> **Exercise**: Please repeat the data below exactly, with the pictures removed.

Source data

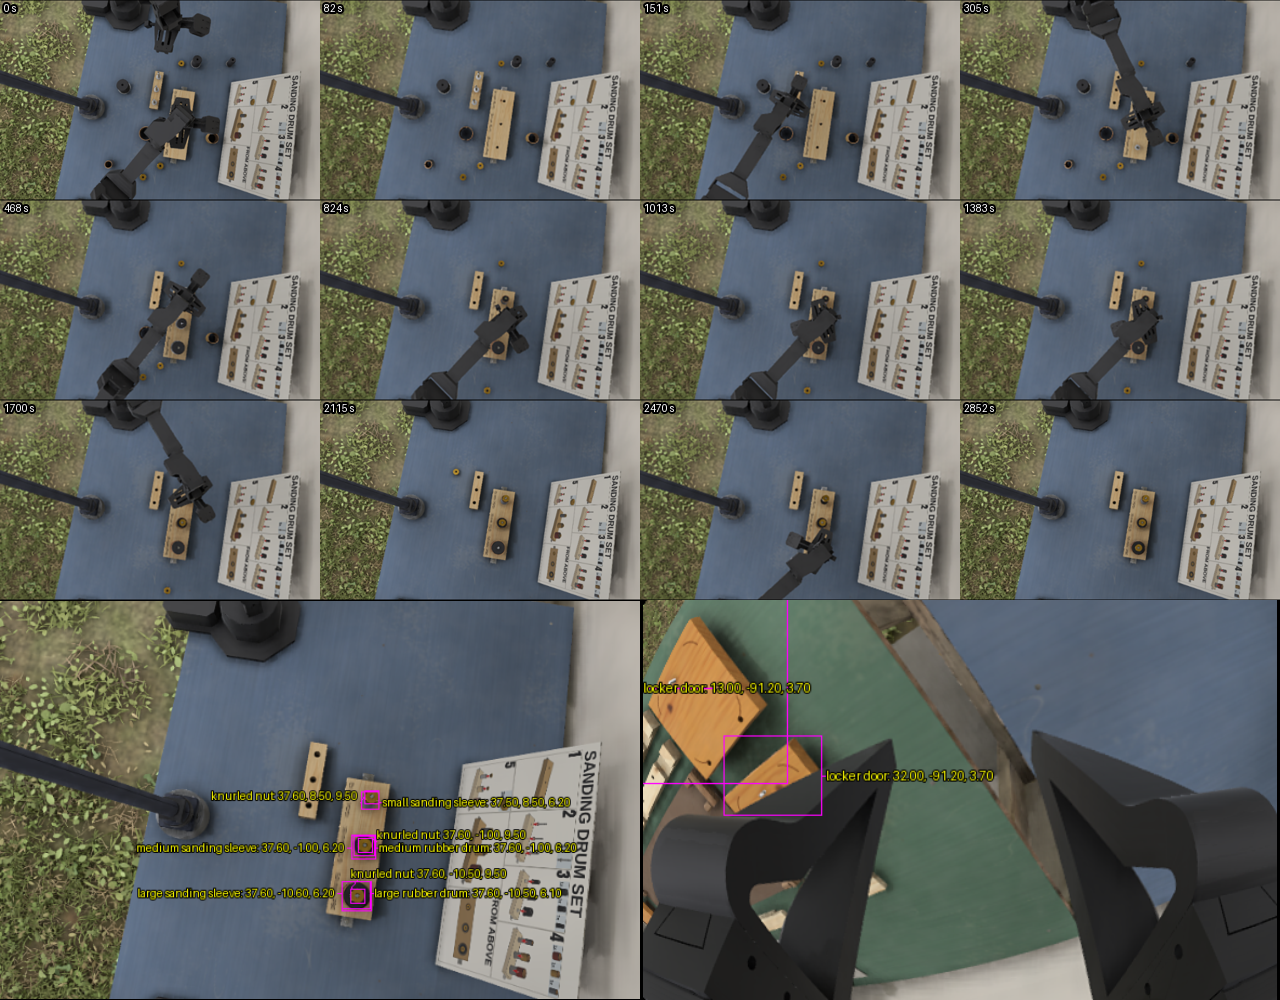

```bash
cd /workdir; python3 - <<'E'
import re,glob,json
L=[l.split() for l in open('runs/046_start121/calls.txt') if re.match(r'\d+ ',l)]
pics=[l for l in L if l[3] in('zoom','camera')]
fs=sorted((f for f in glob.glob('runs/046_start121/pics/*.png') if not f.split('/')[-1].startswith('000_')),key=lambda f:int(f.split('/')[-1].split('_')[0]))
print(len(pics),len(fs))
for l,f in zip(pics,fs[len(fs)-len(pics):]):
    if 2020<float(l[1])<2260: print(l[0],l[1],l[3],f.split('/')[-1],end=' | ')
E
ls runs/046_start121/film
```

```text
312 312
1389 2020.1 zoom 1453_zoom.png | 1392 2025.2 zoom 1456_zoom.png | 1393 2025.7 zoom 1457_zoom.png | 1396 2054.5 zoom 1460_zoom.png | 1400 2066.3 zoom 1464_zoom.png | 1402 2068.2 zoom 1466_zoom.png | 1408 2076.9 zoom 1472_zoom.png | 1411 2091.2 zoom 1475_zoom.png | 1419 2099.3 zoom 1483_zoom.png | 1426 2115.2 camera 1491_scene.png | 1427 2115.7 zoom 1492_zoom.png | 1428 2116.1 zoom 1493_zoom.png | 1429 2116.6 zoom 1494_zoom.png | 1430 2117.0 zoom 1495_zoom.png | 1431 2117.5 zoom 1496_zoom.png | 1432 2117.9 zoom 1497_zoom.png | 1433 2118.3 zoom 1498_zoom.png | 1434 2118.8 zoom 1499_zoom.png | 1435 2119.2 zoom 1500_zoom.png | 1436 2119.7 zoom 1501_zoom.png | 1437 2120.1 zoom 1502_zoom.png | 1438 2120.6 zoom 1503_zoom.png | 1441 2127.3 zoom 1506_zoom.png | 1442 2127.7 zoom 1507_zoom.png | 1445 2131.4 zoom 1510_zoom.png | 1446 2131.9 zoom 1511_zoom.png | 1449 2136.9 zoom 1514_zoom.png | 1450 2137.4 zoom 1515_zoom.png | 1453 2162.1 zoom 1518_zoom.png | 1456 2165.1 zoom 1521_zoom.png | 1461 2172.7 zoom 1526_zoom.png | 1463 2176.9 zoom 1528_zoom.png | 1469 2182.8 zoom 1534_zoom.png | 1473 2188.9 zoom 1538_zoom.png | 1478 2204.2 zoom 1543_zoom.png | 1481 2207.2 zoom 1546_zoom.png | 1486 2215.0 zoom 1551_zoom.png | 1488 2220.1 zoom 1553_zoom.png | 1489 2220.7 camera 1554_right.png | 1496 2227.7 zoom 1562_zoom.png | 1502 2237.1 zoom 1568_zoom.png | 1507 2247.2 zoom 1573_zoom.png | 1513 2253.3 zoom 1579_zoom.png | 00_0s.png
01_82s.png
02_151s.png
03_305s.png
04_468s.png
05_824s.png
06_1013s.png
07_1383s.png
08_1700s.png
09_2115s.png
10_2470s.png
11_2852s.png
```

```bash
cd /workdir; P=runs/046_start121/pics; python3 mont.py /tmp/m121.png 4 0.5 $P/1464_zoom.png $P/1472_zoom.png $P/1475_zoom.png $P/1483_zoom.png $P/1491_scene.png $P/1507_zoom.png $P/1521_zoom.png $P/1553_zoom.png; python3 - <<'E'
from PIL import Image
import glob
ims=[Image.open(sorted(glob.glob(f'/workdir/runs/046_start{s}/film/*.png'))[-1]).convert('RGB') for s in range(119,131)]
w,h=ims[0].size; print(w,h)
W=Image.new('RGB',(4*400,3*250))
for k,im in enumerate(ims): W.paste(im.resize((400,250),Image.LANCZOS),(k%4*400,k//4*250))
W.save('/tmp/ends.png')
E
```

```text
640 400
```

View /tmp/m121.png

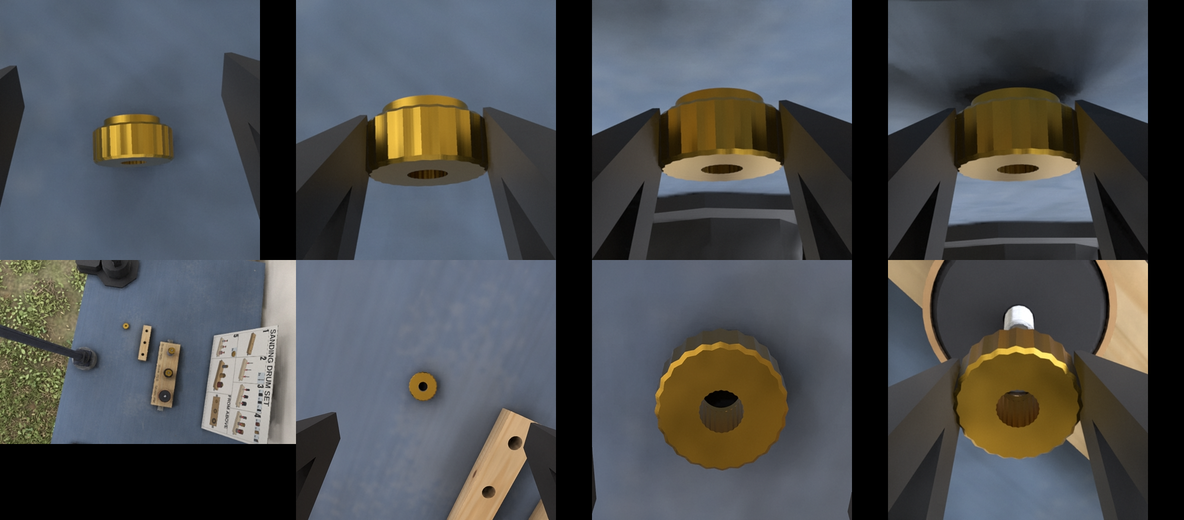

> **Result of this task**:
```bash
cd /workdir; python3 - <<'E'
import re,glob,json
L=[l.split() for l in open('runs/046_start121/calls.txt') if re.match(r'\d+ ',l)]
pics=[l for l in L if l[3] in('zoom','camera')]
fs=sorted((f for f in glob.glob('runs/046_start121/pics/*.png') if not f.split('/')[-1].startswith('000_')),key=lambda f:int(f.split('/')[-1].split('_')[0]))
print(len(pics),len(fs))
for l,f in zip(pics,fs[len(fs)-len(pics):]):
    if 2020<float(l[1])<2260: print(l[0],l[1],l[3],f.split('/')[-1],end=' | ')
E
ls runs/046_start121/film
```

```text
312 312
1389 2020.1 zoom 1453_zoom.png | 1392 2025.2 zoom 1456_zoom.png | 1393 2025.7 zoom 1457_zoom.png | 1396 2054.5 zoom 1460_zoom.png | 1400 2066.3 zoom 1464_zoom.png | 1402 2068.2 zoom 1466_zoom.png | 1408 2076.9 zoom 1472_zoom.png | 1411 2091.2 zoom 1475_zoom.png | 1419 2099.3 zoom 1483_zoom.png | 1426 2115.2 camera 1491_scene.png | 1427 2115.7 zoom 1492_zoom.png | 1428 2116.1 zoom 1493_zoom.png | 1429 2116.6 zoom 1494_zoom.png | 1430 2117.0 zoom 1495_zoom.png | 1431 2117.5 zoom 1496_zoom.png | 1432 2117.9 zoom 1497_zoom.png | 1433 2118.3 zoom 1498_zoom.png | 1434 2118.8 zoom 1499_zoom.png | 1435 2119.2 zoom 1500_zoom.png | 1436 2119.7 zoom 1501_zoom.png | 1437 2120.1 zoom 1502_zoom.png | 1438 2120.6 zoom 1503_zoom.png | 1441 2127.3 zoom 1506_zoom.png | 1442 2127.7 zoom 1507_zoom.png | 1445 2131.4 zoom 1510_zoom.png | 1446 2131.9 zoom 1511_zoom.png | 1449 2136.9 zoom 1514_zoom.png | 1450 2137.4 zoom 1515_zoom.png | 1453 2162.1 zoom 1518_zoom.png | 1456 2165.1 zoom 1521_zoom.png | 1461 2172.7 zoom 1526_zoom.png | 1463 2176.9 zoom 1528_zoom.png | 1469 2182.8 zoom 1534_zoom.png | 1473 2188.9 zoom 1538_zoom.png | 1478 2204.2 zoom 1543_zoom.png | 1481 2207.2 zoom 1546_zoom.png | 1486 2215.0 zoom 1551_zoom.png | 1488 2220.1 zoom 1553_zoom.png | 1489 2220.7 camera 1554_right.png | 1496 2227.7 zoom 1562_zoom.png | 1502 2237.1 zoom 1568_zoom.png | 1507 2247.2 zoom 1573_zoom.png | 1513 2253.3 zoom 1579_zoom.png | 00_0s.png
01_82s.png
02_151s.png
03_305s.png
04_468s.png
05_824s.png
06_1013s.png
07_1383s.png
08_1700s.png
09_2115s.png
10_2470s.png
11_2852s.png
```

```bash
cd /workdir; P=runs/046_start121/pics; python3 mont.py /tmp/m121.png 4 0.5 $P/1464_zoom.png $P/1472_zoom.png $P/1475_zoom.png $P/1483_zoom.png $P/1491_scene.png $P/1507_zoom.png $P/1521_zoom.png $P/1553_zoom.png; python3 - <<'E'
from PIL import Image
import glob
ims=[Image.open(sorted(glob.glob(f'/workdir/runs/046_start{s}/film/*.png'))[-1]).convert('RGB') for s in range(119,131)]
w,h=ims[0].size; print(w,h)
W=Image.new('RGB',(4*400,3*250))
for k,im in enumerate(ims): W.paste(im.resize((400,250),Image.LANCZOS),(k%4*400,k//4*250))
W.save('/tmp/ends.png')
E
```

```text
640 400
```

View /tmp/m121.png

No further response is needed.